While they worked, Julián, another member of the family (like all of them, it’s a family business; I think they are brothers) chatted with us about the process, with as much patience with our (especially my) limited Spanish as his brother had with Munchkin’s novice weaving. We had a dozen questions about the dyes, the wool, the designs, etc., and he was eloquent and thorough. He showed us a couple of his wife’s designs, abstract at first glance but actually a reference to the Pleiades, and explained why the Pleiades were significant. (I missed this part–my Spanish wasn’t up to it–but Joy says it was about his grandmother, who never wore a watch but always knew the correct time within 10-15 minutes by looking at the sun or the stars: specifically, often, this cluster.) Then he told us about his grandfather (grandmother? the two of us heard it differently and Joy’s Spanish is far better), still alive and still weaving, and the teachings he/she had passed on about the significance of a spiral motif that appears often in Zapotec art. Altogether they spent over an hour with us, sharing their knowledge as if there were nothing they would rather be doing.

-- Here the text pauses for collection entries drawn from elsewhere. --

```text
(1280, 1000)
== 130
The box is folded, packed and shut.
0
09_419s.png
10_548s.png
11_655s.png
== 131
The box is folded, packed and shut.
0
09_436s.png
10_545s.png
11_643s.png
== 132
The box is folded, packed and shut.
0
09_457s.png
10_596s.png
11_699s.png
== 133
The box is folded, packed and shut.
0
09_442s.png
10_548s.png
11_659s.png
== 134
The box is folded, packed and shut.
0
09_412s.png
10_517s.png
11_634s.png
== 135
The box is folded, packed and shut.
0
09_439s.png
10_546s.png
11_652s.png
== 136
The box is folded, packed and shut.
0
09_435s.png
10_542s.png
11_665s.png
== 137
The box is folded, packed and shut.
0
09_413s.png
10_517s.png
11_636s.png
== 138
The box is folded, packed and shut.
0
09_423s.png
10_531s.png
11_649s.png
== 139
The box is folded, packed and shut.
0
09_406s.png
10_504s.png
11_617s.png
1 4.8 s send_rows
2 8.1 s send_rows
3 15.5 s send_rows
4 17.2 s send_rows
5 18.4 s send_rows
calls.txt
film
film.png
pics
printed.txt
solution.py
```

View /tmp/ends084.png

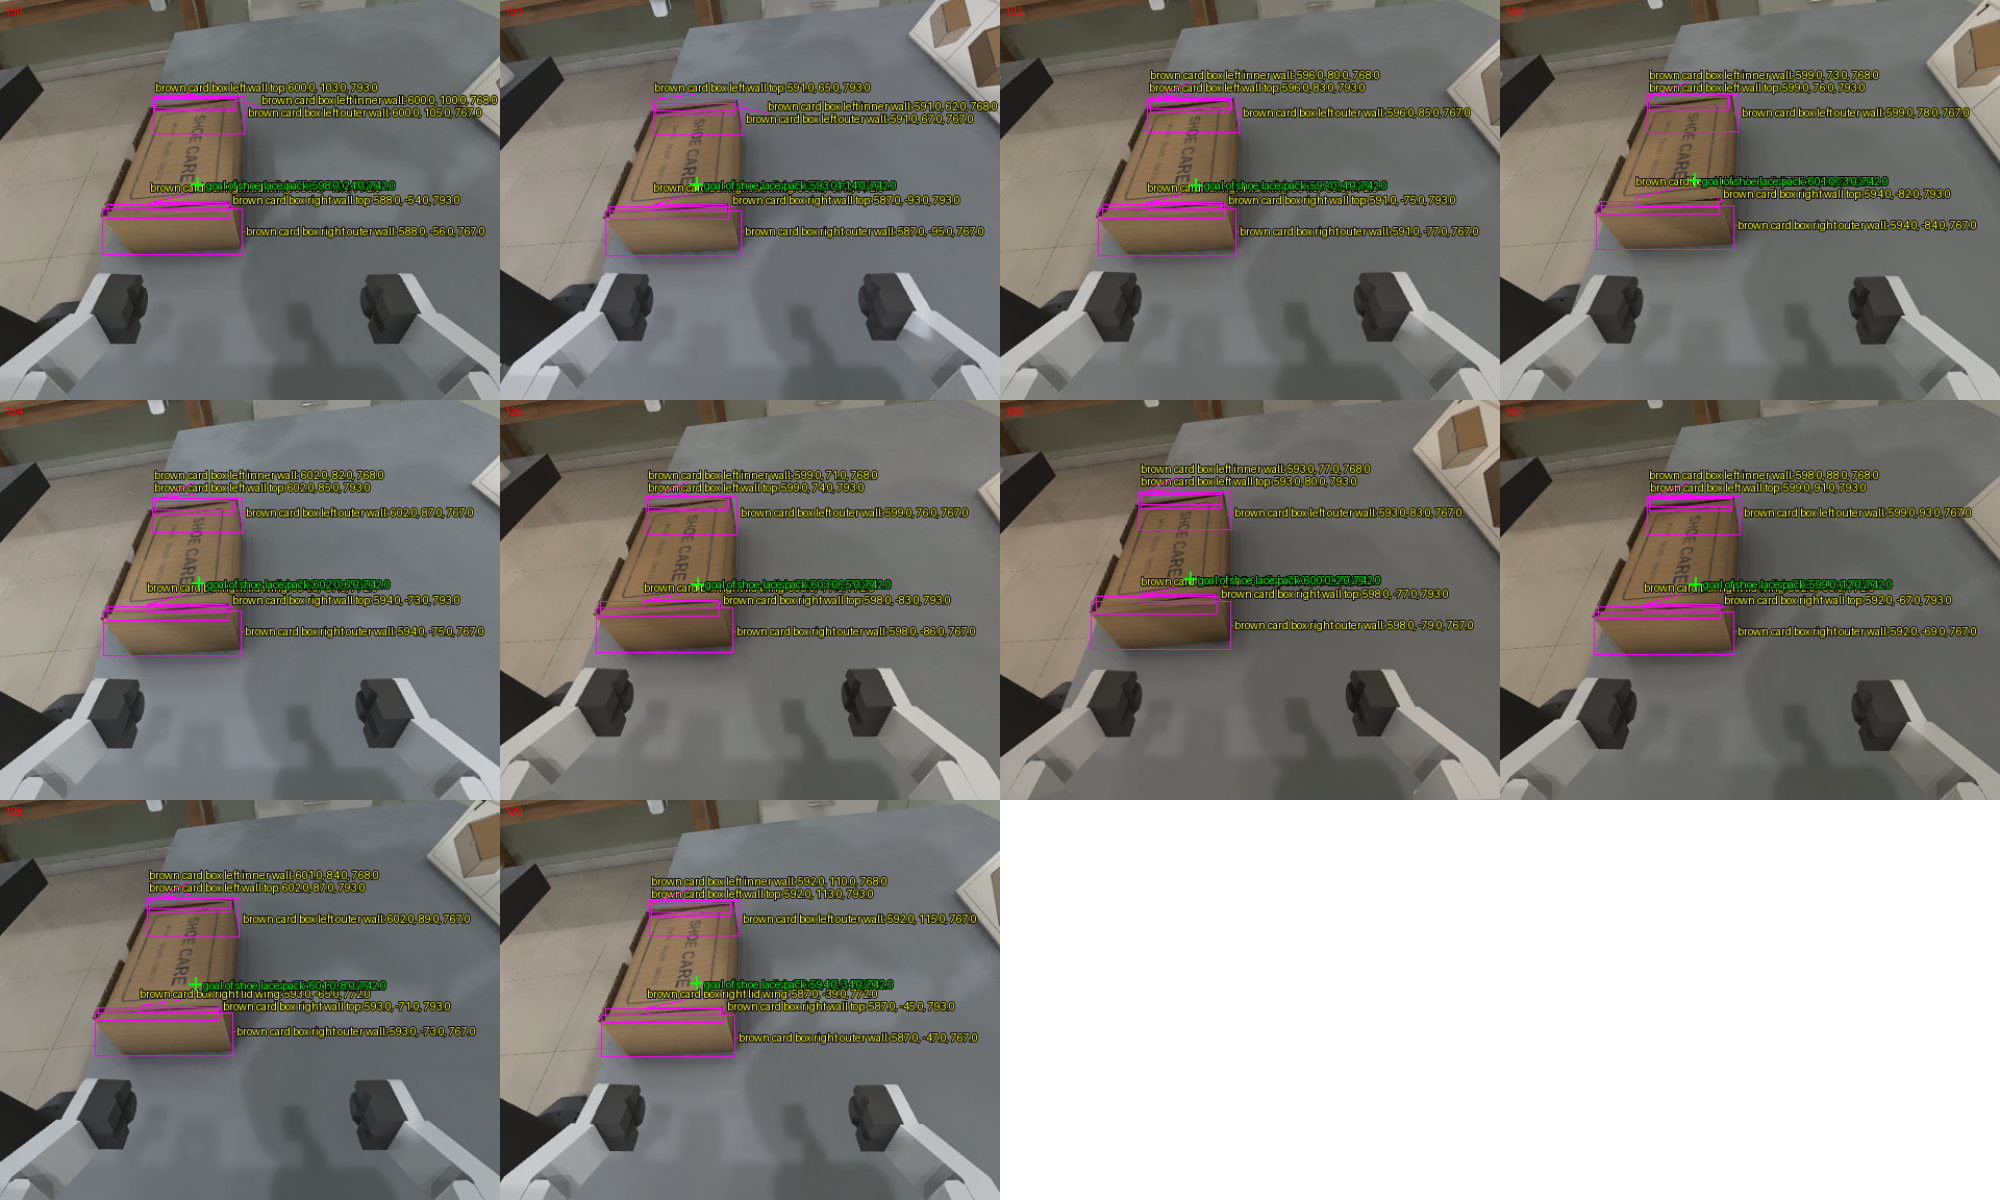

Not every encounter with people here is like this, of course. They can be rude and impatient and I’m sure they aren’t always generous. But an experience like today’s, which would almost never occur anywhere I’ve lived in the U.S., is not at all unusual here. People are very quick to give of themselves: their expertise, their time, their attention.
And I don’t really have to say it’s something I’ll miss when we go home in December, because there are plenty of Mexicans and Mexican-Americans and a strong presence of Mexican culture right in the Bay Area.